The Voyager 1, built by Nasa and launched in 1977 has spent the last 35 years steadily increasing its distance from Earth, and is now now 17,970,000,000km - or 11,100,000,000miles - away, travelling at 10km a second.
Indications over the last week implies that Voyager 1 is now leaving the heliosphere - the last vestige of this solar system.
The Atlantic reports that the Voyager 1 - which is still managing to communicate with Earth with radio waves that reach us 16 hours later - is beginning to experience a bit of heat.
It is detecting more energetic particles around it, implying it it at the very edge of the heliosheath, which is like a bubble around the solar system, protecting us from the cosmic winds of deep space.
Voyager entered the heliosphere in 2004
According to The Atlantic, certain cosmic rays have a hard time entering the heliosphere, but as of last month, the sum of these slower particles increased by about 10 per cent.

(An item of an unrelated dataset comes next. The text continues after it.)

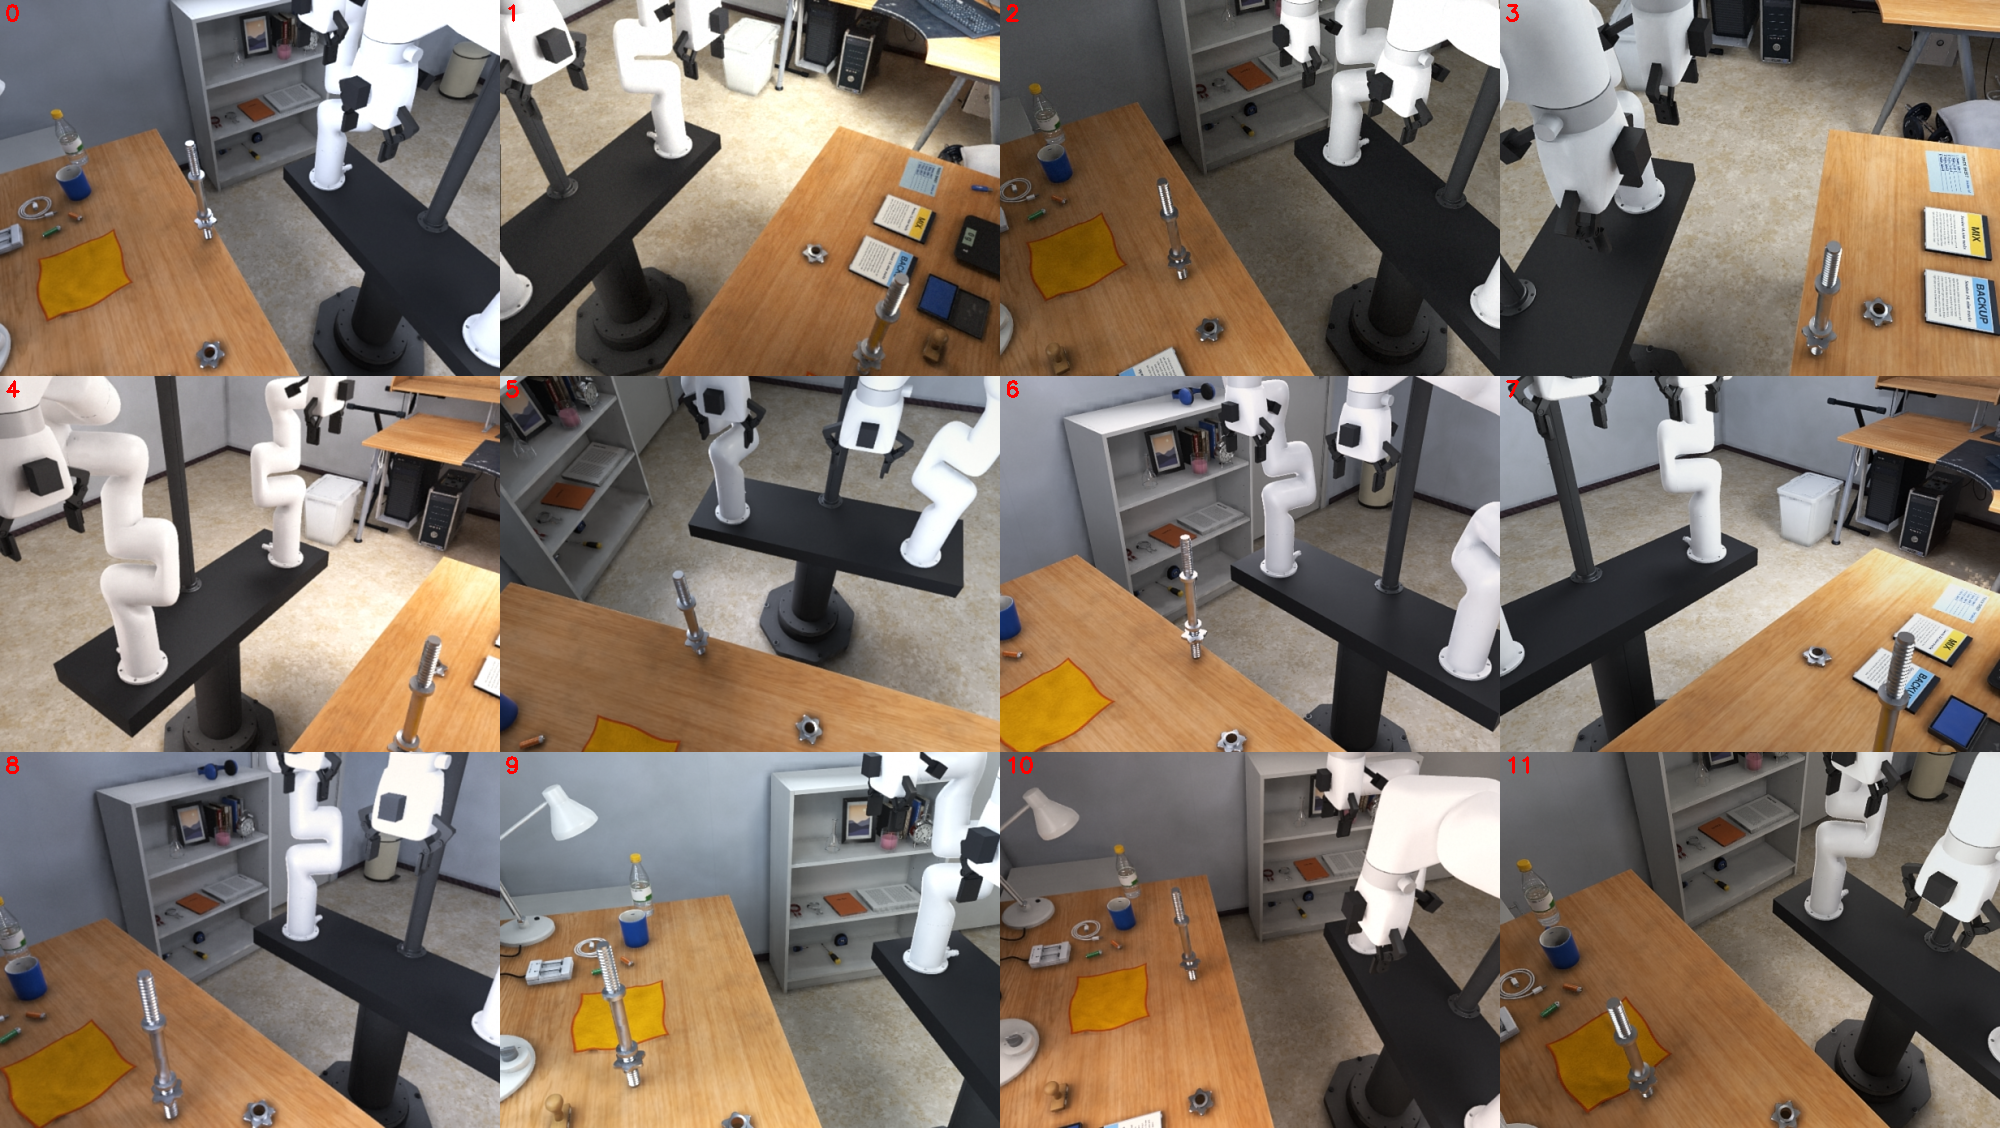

This does not necessarily mean we have crossed over - but it means we are getting close.
Voyager scientist Edward Stone told The Atlantic: 'This is the first time any spacecraft has been there.
'We're looking at our data every day - we listen to these spacecraft every day, for a few hours every day - to keep track of what's going on. ... It's very exciting from a scientific point of view, when you're seeing something that nobody's seen before.
'Since nothing's ever been there before, we don't know what it will look like, which makes it a little hard to recognize "it" at all.
'That's the exciting thing.'
It will be hard to define when Voyager has left. It will not be a clean break - the molecules will thin out less, and there will be no wall or set boundary.
What will the Voyager find out there? Probably close to an absolute vacuum, save for a few long-range comets which still orbit the sun.
Scientists expect to see several telltale signs when Voyager 1 finally crosses the boundary including a change in the magnetic field direction and the type of wind.
Interstellar wind is slower, colder and denser than solar wind.